La revue du Théâtre National de Strasbourg a consacré un numéro à cette écrivaine, doublement présente dans l’actualité: Je reviens de loin a inspiré Serre-moi fort, un film de Mathieu Amalric en ce moment à l’affiche et sa pièce Un Sentiment de vie vient d’être créée au Théâtre de la Bastille, mise en scène par Jean-Michel Rabeux (voir Le Théâtre du Blog).

© Jean-Louis Fernandez

© Jean-Louis Fernandez

A la Une de la revue, une très belle photo d’elle par Jean-Louis Fernandez (on en retrouvera un portefolio en pages intérieures).
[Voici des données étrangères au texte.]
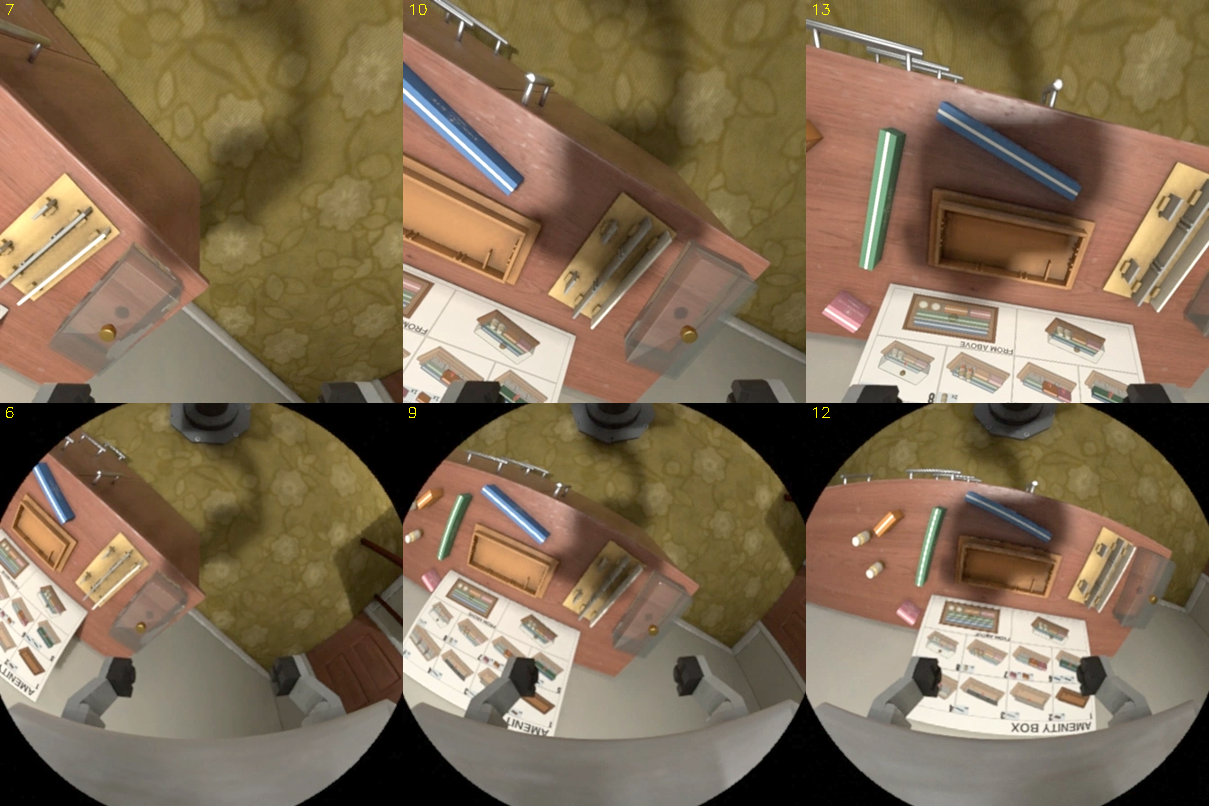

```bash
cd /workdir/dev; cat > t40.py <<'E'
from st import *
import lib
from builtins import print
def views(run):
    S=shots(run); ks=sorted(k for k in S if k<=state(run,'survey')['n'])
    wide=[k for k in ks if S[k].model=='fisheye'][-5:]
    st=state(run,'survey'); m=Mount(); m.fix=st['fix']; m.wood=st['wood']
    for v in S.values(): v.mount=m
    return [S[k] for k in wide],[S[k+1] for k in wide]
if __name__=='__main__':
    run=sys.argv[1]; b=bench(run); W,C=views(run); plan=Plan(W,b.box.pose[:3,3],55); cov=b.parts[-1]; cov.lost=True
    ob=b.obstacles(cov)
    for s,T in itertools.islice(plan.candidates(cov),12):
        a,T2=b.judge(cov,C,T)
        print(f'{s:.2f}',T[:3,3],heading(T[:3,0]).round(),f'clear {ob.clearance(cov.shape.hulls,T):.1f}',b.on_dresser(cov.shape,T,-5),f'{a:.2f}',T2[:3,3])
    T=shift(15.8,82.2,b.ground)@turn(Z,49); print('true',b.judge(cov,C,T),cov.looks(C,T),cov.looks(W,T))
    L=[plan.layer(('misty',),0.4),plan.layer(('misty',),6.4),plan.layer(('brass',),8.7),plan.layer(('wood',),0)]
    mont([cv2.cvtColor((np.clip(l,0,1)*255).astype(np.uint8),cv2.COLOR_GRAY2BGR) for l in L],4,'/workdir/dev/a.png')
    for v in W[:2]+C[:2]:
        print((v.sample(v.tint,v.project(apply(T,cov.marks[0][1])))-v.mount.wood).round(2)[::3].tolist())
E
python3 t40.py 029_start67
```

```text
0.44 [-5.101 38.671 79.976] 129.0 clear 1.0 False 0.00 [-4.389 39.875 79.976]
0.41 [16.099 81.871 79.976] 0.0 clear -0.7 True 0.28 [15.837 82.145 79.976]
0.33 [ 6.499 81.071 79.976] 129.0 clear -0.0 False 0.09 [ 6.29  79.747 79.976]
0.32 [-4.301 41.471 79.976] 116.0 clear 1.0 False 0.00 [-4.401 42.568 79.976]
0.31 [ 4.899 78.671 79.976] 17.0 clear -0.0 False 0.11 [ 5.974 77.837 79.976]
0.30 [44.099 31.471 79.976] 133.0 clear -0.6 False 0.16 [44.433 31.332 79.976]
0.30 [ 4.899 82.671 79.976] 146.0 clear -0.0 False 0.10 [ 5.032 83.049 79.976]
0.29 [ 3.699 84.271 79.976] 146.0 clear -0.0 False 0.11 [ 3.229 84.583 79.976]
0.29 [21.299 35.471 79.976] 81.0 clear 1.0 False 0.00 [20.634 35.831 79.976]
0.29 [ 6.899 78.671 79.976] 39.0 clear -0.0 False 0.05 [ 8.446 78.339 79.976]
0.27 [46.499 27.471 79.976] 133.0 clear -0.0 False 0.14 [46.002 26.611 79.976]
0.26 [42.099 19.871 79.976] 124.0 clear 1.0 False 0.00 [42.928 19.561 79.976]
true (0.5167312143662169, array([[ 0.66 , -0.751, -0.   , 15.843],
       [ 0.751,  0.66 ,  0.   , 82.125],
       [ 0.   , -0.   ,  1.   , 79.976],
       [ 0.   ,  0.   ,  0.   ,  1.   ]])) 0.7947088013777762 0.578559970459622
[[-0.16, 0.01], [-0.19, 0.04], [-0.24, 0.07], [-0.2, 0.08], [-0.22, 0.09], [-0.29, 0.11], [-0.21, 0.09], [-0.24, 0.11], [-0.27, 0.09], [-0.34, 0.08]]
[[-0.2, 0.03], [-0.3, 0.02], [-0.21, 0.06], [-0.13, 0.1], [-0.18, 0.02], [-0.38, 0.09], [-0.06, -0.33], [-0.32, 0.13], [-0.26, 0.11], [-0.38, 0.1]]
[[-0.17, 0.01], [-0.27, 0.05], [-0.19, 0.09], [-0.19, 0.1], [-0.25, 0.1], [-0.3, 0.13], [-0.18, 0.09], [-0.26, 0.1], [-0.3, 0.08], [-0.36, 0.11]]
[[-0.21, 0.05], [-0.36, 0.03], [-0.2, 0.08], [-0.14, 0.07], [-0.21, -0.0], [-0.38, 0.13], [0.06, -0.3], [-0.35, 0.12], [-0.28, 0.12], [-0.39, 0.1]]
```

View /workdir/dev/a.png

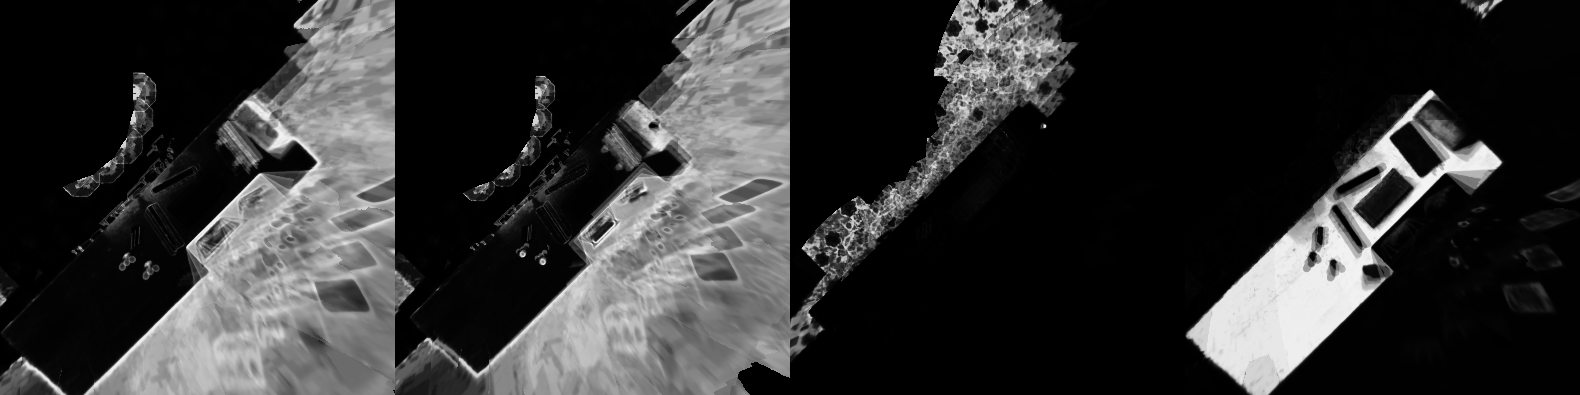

Plus précisément, une photo de son regard, très clair, qui nous invite à le suivre hors champ, côté cour . Sa main gauche appuie une écharpe de laine sur sa bouche comme pour la protéger du froid, ou se faire taire. Trop à dire ou difficulté à dire ? Mais c’est vraiment son regard qui conduit à tourner les pages et nous conduit à la seule question qui vaille : qu’est-ce qu’écrire ? Qu’est-ce qu’un texte, sinon celui, né à tout prix, qui se tisse entre l’écrivain et le lecteur ? Qui n’est pas «ciblé»: la littérature jeunesse vaut comme littérature. Faire théâtre de tout : où le corps et la voix vont-ils se nicher quand les mots sont écrits ?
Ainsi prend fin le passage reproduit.